New York Daily News

A BAD APPLE

Eli a ‘cancer’ as Giants implode

- GARY MYERS

IT WAS inevitable in this miserable awful dysfunctio­nal season: Giant on Giant crime. If the NFL would permit it, the Giants should just head to the airport right now and forget about Sunday’s final game against Washington.

Give the 25,000 people who are going up show up at MetLife a full refund as a holiday gift and get on with cleansing away the stench of this season.

In a record-setting four months of franchise humiliatio­n, the locker room finally fractured Tuesday when Pro Bowl safety Landon Collins, the Giants’ second-best player after Odell Beckham Jr., went on ESPN radio in New York and called teammate Eli Apple a “cancer” who needs to be sent on his way off the team.

It doesn’t get any stronger. It doesn’t get any worse. Infighting is the last sign of a shattered team.

When the Giants decide on a new GM, and it will likely be Dave Gettleman, and he has a hand in picking a new coach, one of the first issues on their agenda will be what to do about Apple. He is just 22 years old, was a first-round pick only a year ago and plays a premium position and he has elite skills.

But he has maturity issues. He’s been a knucklehea­d. Now he has teammate issues.

“There’s one corner that has to establish and needs to grow, and we all know who that is,” Collins said. “That would be the only person I would change out of our secondary group. The other two guys — DRC and Jackrabbit — I love those two guys. They play hard. They love what they do. But, that first pick, he’s a cancer.” That first pick is Apple. Collins could have just called him a bad apple. He called him a cancer. Now that Apple has been called out as a “cancer,” it’s going to be very difficult for him to walk back into the locker room, not only today, when the Giants begin preparatio­ns for Washington, but going forward as well. Although just in his third season, Collins has emerged as one of the strongest voices on the team. He is also respected throughout the locker room. Although he did not have nearly the type of impactful season he had in 2016, when he was first-team All Pro and a contender for defensive player on the year, he is so well thought of around the league that he was named to the Pro Bowl for the second straight year. The secondary had been a soap opera this year. First it was Dominique-Rodgers Cromartie getting suspended one game.
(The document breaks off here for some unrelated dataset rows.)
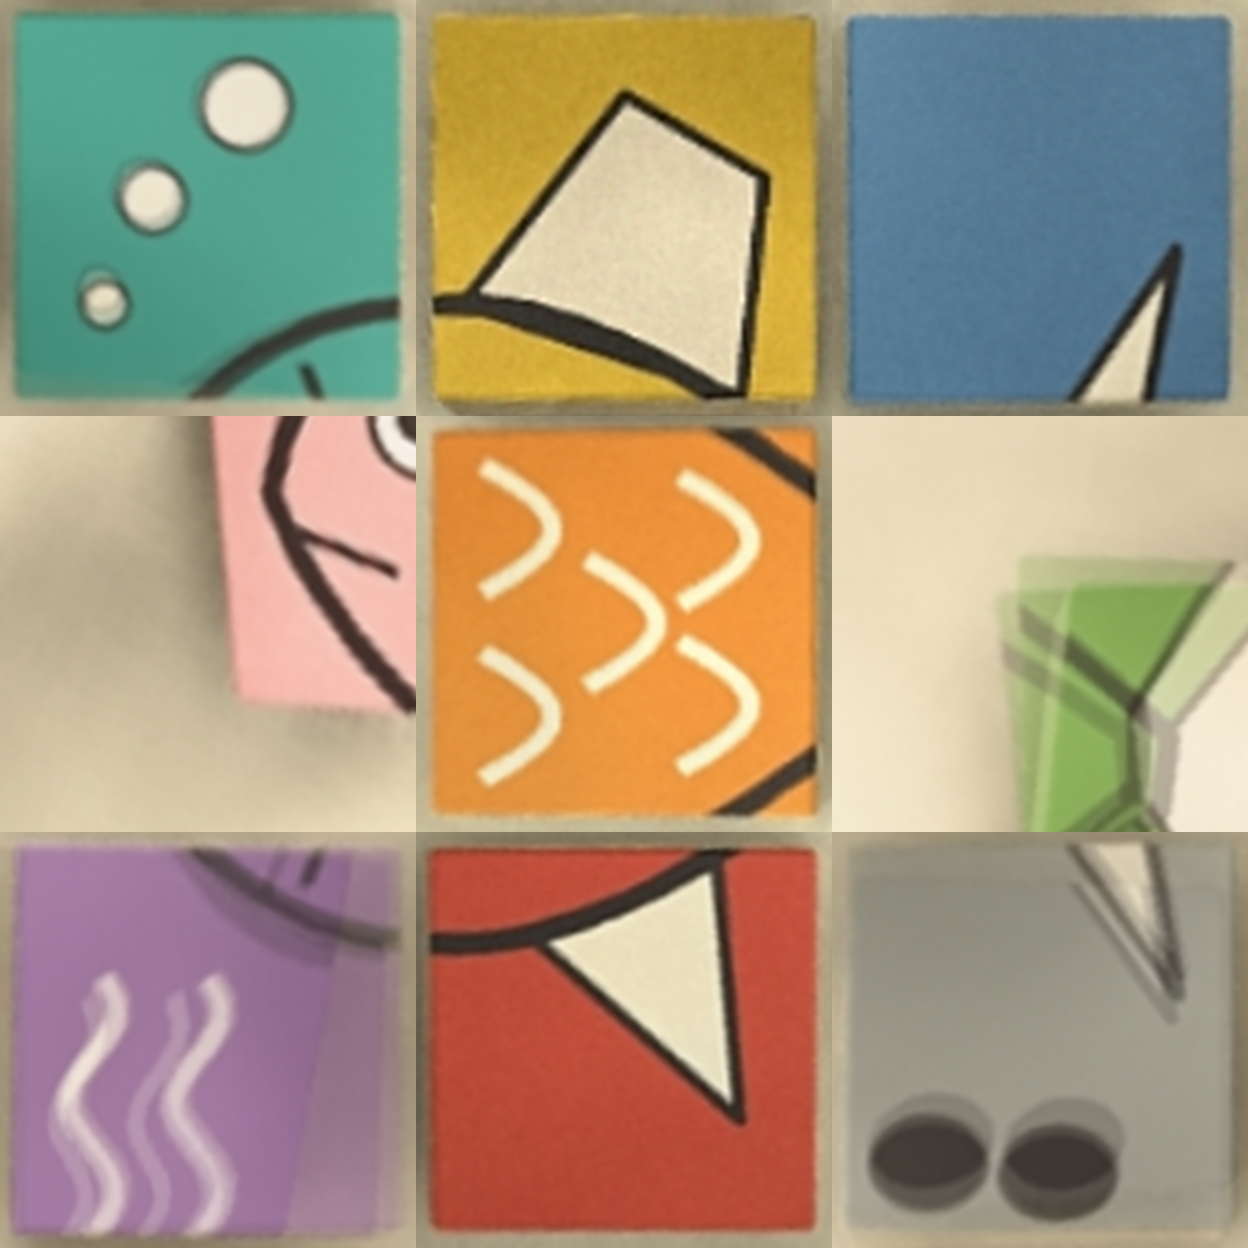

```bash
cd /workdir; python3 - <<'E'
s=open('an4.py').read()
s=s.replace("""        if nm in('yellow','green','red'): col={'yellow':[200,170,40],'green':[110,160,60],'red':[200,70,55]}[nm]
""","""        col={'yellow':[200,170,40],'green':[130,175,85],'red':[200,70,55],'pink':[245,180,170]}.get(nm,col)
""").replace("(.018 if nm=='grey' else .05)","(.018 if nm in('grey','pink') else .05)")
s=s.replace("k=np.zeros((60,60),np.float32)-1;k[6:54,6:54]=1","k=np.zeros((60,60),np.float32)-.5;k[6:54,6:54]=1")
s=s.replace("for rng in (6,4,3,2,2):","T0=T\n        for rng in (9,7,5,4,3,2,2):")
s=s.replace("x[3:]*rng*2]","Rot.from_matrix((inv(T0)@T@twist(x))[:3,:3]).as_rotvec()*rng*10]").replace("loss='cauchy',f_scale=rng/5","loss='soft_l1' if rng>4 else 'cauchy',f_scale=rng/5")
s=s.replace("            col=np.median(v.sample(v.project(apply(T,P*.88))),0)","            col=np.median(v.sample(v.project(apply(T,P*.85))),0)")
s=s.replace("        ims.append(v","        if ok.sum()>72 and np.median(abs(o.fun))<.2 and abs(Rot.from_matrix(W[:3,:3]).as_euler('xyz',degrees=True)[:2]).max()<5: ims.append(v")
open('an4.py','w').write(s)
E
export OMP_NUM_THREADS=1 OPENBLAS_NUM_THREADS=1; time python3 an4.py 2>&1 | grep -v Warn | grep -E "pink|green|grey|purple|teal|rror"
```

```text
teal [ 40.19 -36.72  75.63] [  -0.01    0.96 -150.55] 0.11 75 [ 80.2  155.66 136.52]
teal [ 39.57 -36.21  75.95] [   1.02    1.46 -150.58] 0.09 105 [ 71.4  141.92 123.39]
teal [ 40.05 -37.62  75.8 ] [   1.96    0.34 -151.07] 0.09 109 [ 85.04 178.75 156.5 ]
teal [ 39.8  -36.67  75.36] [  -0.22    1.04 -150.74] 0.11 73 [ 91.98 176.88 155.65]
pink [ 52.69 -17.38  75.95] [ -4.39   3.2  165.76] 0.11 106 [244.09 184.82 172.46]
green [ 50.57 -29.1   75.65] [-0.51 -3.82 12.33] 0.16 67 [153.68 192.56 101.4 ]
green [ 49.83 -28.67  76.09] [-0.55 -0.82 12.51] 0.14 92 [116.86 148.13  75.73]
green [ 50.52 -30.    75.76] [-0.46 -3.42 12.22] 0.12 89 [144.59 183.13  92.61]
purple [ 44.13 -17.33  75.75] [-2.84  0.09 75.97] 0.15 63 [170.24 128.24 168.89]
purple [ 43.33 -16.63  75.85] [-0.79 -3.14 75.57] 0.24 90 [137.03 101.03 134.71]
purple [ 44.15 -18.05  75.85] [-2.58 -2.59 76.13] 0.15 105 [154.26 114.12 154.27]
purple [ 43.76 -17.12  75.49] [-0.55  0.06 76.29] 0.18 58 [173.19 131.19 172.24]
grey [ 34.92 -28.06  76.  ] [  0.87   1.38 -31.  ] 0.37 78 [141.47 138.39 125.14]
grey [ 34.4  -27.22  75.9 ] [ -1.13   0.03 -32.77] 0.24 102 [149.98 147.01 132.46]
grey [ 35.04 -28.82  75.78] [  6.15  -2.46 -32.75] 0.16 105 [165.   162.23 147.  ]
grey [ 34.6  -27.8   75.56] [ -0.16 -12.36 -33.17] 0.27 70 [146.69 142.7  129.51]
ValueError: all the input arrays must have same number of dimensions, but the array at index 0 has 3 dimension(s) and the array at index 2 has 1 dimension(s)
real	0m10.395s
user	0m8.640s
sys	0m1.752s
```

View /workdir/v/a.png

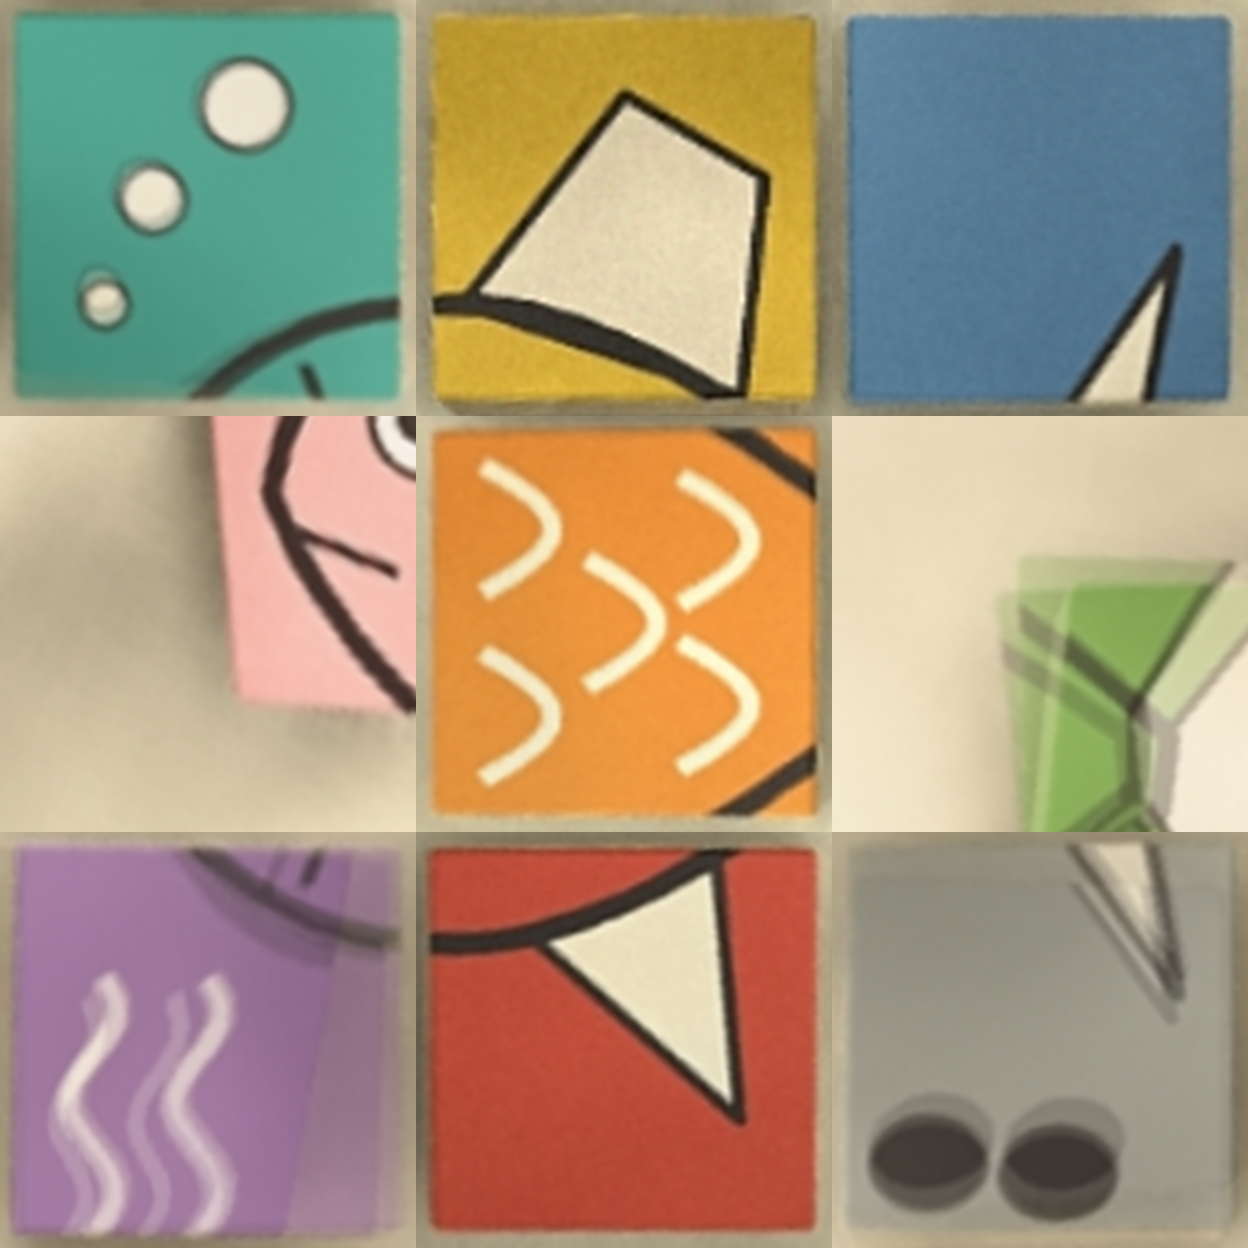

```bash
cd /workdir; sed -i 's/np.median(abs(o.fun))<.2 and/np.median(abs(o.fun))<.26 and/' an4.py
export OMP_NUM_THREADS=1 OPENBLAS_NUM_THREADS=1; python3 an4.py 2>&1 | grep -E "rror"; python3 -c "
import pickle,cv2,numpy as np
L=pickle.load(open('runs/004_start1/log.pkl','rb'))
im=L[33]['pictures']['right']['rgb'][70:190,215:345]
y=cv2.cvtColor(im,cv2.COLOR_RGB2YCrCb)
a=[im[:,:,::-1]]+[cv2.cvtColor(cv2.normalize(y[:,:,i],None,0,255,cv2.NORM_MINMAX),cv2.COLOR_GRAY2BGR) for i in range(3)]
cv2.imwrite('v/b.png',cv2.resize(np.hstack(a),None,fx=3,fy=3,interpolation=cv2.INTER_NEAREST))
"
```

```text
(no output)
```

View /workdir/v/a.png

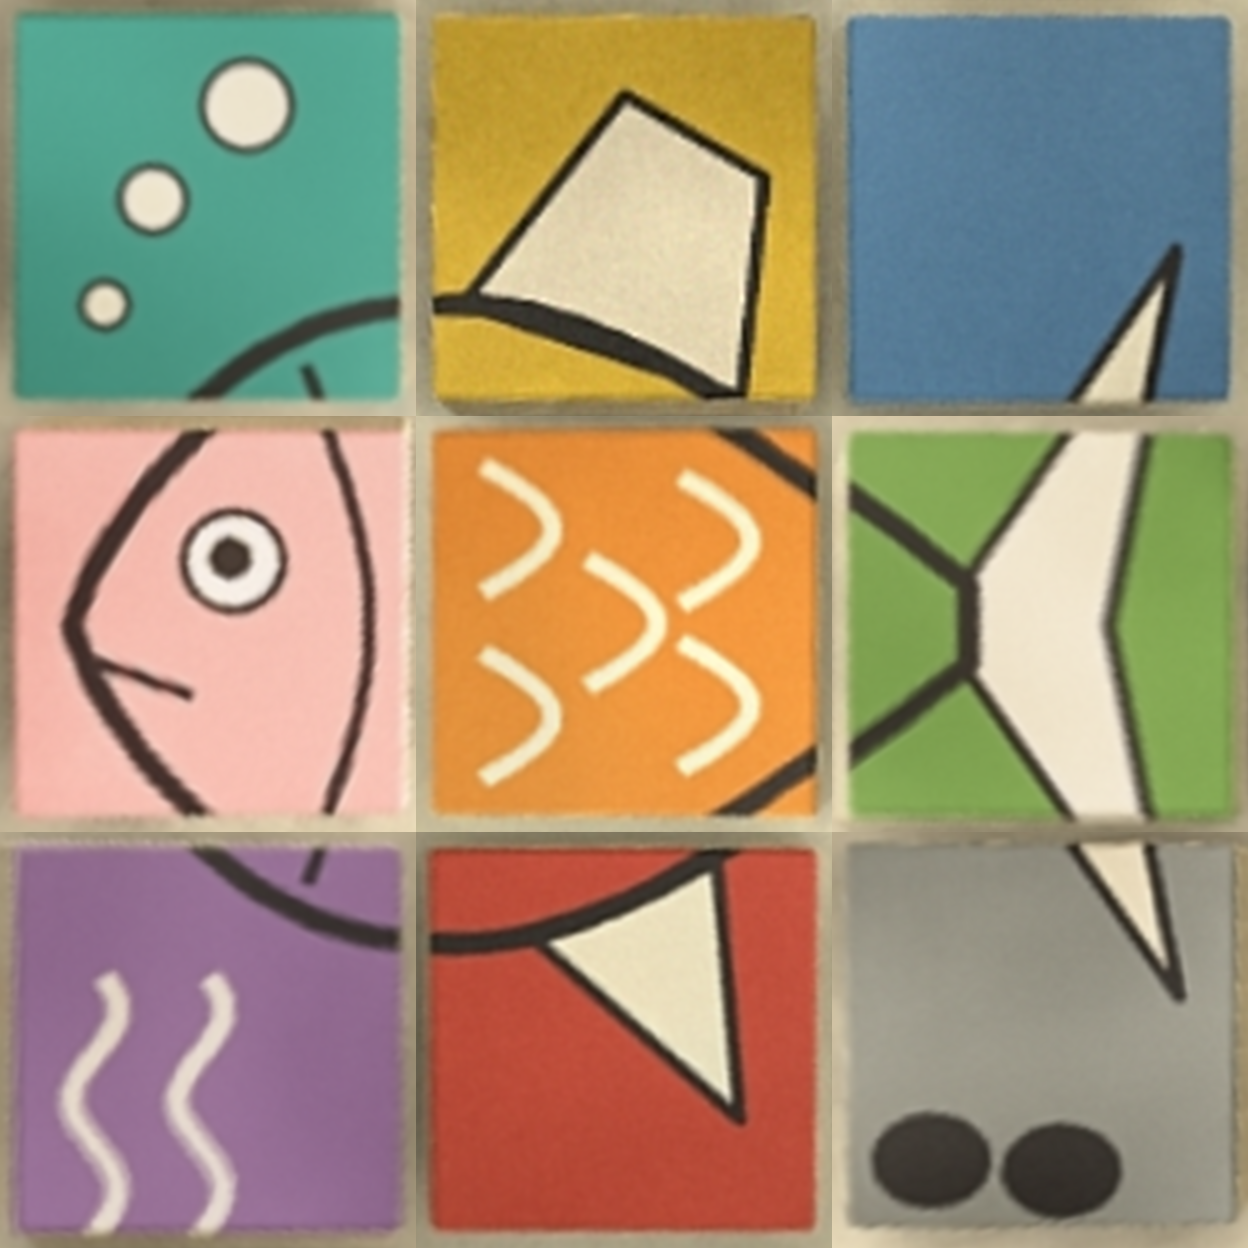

Then Jackrabbit Jenkins was suspended one game. Then Apple’s mother had brain surgery, and then he was made inactive four straight games (it seemed like an unannounce­d suspension), played 60 snaps on defense against the Eagles one week ago and then only on special teams against the Cardinals on Sunday.

In the middle of all this, Eli Manning was benched for one game and the next day Ben McAdoo and GM Jerry Reese were fired.

It’s unusual but not unpreceden­ted for a player to call a teammate a cancer in the locker room. But it’s rare that they attach their name to it. Collins is so fed up with Apple that he obviously didn’t care about any repercussi­ons. He probably had all he could take when he recently said he’s been trying to help Apple through his rough times and Apple denied it.

“He’s got lot of personal things that’s going on in his life at this point that no player is — I’m surprised he’s still here,” Collins said. “And didn’t kind of step away from the game, because most players would. He’s got a lot going on with the situation. That’s when you have to be a brother toward him and tell him we got your back and we’re here for you.”

Apple denied that Collins has been mentoring him.

“Landon? No,” he said. “I talk to Brandon Marshall, DRC always been a good person because he kind of went through the same thing around my age a little bit.”

Collins was a bit confused when told Apple said they never spoke.

“Is that what he said? I guess he don’t remember things. I don’t know. It is what it is,” said Collins. “I don’t want to start no controvers­y with my teammate. I know I have (spoken to him) and I know what I did. I spoke highly of him. It is what it is.”

A story over the weekend on nj.com detailed how Apple’s mother recently divorced his stepfather, who had played a big part in his life, but now he has stopped talking to him. Apple has not addressed A that situation. fter a somewhat promising rookie year in 2016 after the Giants drafted him 10th overall out of Ohio State, this season has been a train wreck for Apple. He was criticized for a lack of hustle on a third-and-33 play against the Rams that resulted in a touchdown and then was awful the following week in San Francisco and was one of McAdoo’s main targets in the “brutally honest” film session a few days later.

Collins calling Apple a cancer is about as bad as it gets. But it was inevitable the Giants would turn on each other.